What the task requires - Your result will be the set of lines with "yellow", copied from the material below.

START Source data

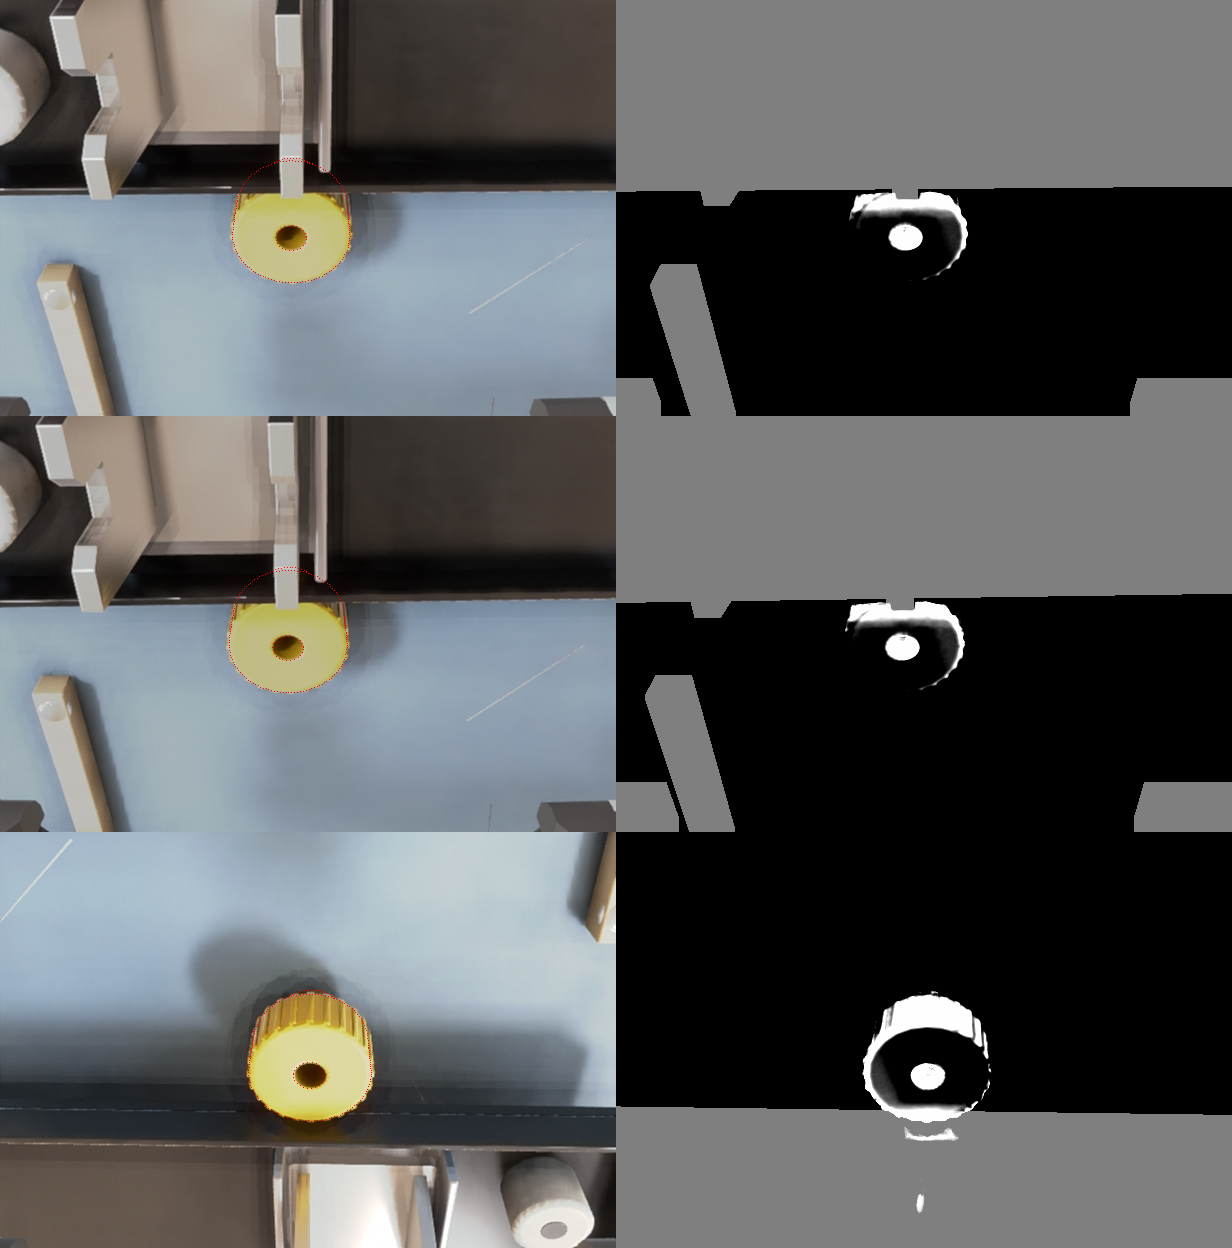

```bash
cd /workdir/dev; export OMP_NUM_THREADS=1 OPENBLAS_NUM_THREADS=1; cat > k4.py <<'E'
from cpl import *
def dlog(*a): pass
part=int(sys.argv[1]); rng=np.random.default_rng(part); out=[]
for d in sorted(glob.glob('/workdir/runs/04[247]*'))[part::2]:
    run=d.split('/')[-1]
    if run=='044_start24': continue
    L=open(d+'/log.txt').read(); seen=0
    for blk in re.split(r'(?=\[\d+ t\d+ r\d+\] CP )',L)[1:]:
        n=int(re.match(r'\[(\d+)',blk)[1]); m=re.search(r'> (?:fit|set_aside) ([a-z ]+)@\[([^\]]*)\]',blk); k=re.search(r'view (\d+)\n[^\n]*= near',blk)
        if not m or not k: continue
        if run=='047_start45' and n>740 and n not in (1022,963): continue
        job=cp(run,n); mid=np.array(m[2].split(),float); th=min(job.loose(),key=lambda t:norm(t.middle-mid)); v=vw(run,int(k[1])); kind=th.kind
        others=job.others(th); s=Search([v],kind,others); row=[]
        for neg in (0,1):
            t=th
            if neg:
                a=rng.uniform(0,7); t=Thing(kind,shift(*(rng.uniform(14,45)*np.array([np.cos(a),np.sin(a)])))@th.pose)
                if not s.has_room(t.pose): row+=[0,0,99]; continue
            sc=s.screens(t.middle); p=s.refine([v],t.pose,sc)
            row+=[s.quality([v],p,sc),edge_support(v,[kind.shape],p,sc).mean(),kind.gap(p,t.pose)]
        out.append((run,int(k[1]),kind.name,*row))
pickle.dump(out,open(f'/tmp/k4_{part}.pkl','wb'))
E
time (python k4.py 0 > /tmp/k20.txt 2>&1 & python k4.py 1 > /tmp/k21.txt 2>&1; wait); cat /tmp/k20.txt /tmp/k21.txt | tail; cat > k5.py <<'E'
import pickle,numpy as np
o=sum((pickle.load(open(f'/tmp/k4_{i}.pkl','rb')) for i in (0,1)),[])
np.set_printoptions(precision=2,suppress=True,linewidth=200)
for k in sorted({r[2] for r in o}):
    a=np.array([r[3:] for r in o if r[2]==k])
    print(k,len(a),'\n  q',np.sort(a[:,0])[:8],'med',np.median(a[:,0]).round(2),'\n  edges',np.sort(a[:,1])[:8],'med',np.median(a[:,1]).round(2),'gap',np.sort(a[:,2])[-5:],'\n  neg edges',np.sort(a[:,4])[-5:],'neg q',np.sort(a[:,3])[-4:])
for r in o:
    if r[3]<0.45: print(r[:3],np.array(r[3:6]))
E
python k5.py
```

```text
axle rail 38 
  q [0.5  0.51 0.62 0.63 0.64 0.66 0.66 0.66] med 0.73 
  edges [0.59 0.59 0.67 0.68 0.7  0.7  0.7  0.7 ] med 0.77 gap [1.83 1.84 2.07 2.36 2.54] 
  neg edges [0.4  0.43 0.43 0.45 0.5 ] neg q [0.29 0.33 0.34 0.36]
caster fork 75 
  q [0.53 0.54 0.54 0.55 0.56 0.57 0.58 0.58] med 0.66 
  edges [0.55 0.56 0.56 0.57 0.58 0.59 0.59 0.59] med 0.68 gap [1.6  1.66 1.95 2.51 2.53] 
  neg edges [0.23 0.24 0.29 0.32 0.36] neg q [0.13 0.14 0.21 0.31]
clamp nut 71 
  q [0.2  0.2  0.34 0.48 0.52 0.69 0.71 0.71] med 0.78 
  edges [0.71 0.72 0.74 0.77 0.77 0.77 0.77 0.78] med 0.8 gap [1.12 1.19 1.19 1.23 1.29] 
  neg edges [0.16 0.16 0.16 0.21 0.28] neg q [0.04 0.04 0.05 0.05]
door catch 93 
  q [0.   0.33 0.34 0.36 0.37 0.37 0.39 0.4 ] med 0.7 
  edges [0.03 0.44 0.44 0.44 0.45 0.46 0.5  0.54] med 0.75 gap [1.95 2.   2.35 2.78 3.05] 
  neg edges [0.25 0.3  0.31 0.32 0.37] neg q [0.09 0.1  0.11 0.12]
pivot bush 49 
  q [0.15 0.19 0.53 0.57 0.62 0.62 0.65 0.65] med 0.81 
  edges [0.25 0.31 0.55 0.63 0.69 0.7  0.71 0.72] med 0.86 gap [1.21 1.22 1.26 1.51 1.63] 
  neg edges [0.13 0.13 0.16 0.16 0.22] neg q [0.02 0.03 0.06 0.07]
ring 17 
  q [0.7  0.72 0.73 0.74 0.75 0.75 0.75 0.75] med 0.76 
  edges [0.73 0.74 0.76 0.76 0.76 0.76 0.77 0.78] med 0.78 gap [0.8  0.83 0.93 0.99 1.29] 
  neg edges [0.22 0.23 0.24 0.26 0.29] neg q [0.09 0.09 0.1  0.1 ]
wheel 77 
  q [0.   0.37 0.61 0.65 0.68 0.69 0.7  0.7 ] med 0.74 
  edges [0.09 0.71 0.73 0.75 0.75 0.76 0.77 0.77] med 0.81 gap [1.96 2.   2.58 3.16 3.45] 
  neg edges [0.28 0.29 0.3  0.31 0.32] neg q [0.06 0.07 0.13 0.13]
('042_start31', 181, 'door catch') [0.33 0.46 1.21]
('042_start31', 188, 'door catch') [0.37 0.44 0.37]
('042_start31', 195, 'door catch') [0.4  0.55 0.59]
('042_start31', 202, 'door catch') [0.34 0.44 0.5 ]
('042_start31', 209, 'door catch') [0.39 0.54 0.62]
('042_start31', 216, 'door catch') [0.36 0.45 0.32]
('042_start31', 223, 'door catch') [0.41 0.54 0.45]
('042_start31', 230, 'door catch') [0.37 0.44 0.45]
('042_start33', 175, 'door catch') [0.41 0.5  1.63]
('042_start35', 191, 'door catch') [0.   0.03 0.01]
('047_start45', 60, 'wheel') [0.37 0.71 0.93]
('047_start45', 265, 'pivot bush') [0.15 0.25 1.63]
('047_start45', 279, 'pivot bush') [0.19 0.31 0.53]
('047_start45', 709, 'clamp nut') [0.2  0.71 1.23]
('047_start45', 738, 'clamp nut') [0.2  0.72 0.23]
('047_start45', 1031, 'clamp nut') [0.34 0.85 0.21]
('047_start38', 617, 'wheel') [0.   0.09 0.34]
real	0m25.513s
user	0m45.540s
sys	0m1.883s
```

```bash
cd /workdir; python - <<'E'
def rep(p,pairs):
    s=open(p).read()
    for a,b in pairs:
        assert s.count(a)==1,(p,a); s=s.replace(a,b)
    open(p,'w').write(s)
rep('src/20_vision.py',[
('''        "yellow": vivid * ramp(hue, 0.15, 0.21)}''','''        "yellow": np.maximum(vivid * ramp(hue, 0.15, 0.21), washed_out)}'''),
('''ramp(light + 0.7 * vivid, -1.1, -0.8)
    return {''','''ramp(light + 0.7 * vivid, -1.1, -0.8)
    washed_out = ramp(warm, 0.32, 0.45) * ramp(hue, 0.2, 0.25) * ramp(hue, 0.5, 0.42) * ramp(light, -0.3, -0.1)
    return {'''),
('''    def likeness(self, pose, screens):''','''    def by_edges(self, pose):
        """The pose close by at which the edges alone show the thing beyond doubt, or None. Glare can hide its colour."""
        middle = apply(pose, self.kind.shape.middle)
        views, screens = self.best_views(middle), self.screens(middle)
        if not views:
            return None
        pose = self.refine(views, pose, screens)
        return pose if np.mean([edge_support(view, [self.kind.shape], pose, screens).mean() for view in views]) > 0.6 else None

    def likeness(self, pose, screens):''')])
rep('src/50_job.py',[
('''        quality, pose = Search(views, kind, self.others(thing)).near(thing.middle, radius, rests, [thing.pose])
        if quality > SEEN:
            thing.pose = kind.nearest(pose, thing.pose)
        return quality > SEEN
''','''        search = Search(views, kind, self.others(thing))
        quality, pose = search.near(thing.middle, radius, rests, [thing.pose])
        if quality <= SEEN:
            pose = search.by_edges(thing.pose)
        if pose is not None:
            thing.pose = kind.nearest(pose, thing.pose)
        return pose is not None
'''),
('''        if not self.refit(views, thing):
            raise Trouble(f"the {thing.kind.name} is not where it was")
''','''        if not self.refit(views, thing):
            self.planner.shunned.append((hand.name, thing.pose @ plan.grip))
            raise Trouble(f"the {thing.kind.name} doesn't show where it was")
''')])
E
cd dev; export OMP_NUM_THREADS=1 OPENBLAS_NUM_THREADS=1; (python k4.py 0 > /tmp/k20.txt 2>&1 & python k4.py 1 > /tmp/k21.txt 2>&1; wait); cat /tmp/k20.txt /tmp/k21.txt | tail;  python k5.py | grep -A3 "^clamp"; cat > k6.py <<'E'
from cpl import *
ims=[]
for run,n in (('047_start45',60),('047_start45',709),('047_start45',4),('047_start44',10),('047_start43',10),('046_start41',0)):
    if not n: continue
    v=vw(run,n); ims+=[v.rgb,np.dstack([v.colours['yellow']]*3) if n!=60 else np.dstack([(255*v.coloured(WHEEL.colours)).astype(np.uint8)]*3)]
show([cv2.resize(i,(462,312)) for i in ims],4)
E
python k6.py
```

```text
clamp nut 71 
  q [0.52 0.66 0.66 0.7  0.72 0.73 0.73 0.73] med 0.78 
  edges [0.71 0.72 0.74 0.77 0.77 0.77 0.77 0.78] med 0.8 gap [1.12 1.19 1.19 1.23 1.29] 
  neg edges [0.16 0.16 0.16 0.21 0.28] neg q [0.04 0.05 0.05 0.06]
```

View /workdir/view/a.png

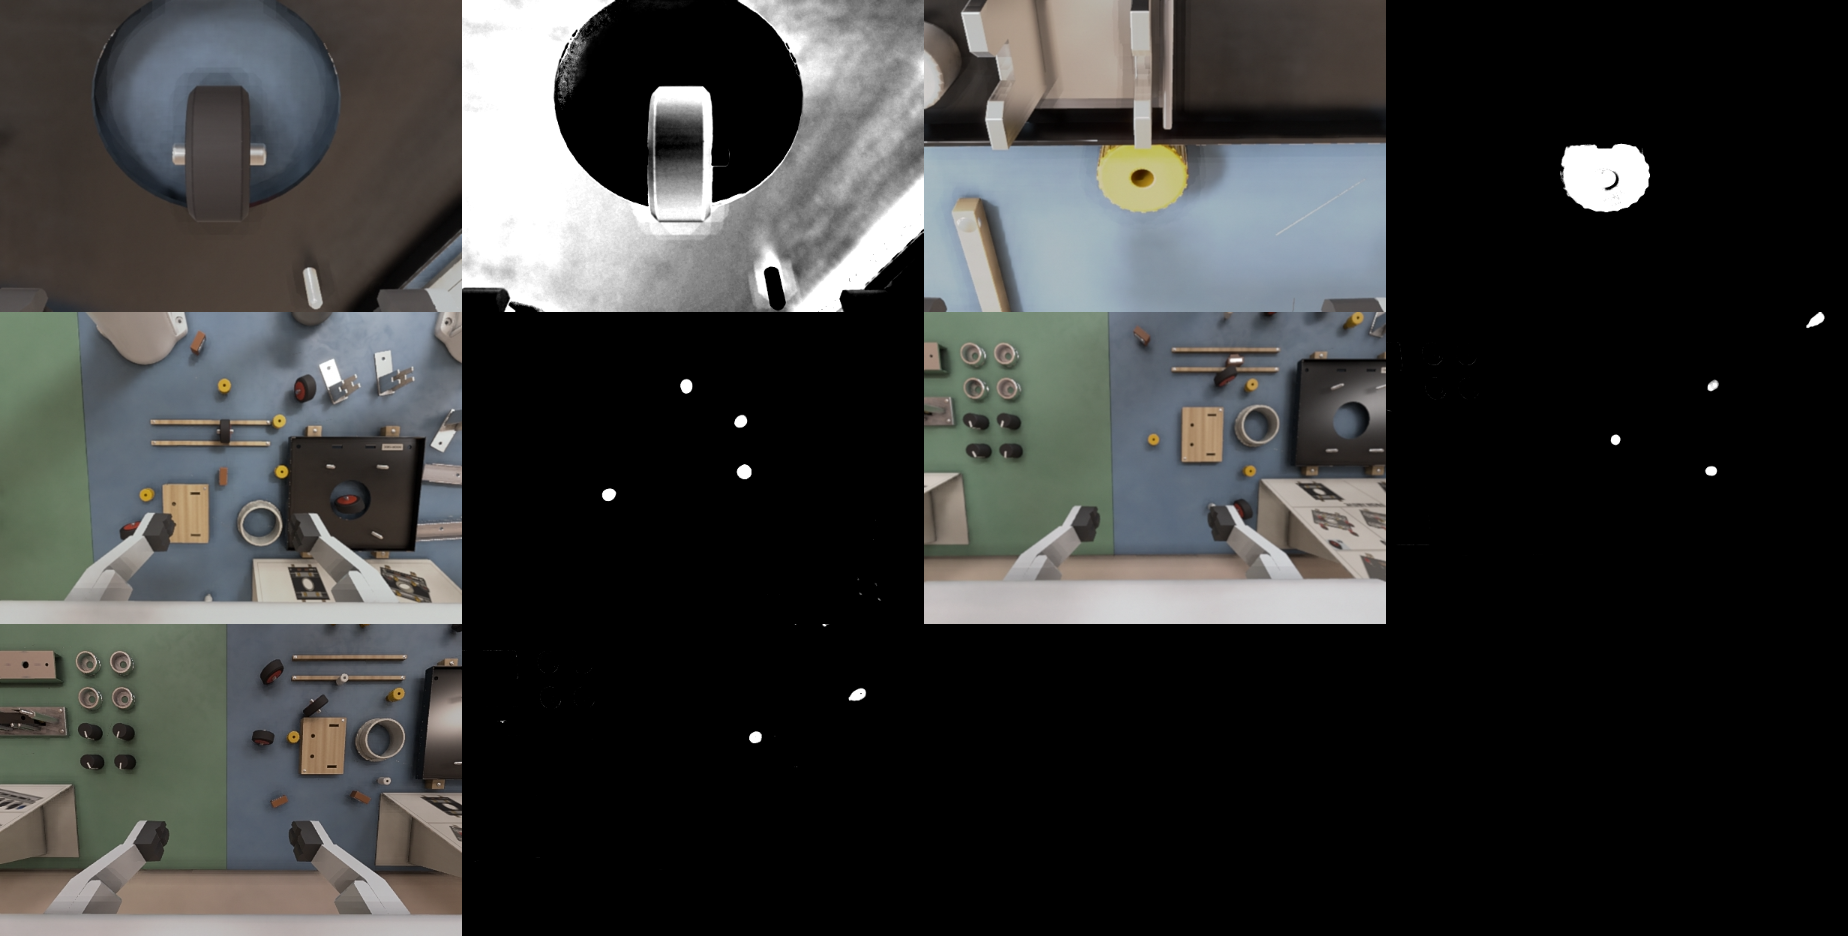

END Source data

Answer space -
('''        "yellow": vivid * ramp(hue, 0.15, 0.21)}''','''        "yellow": np.maximum(vivid * ramp(hue, 0.15, 0.21), washed_out)}'''),
    v=vw(run,n); ims+=[v.rgb,np.dstack([v.colours['yellow']]*3) if n!=60 else np.dstack([(255*v.coloured(WHEEL.colours)).astype(np.uint8)]*3)]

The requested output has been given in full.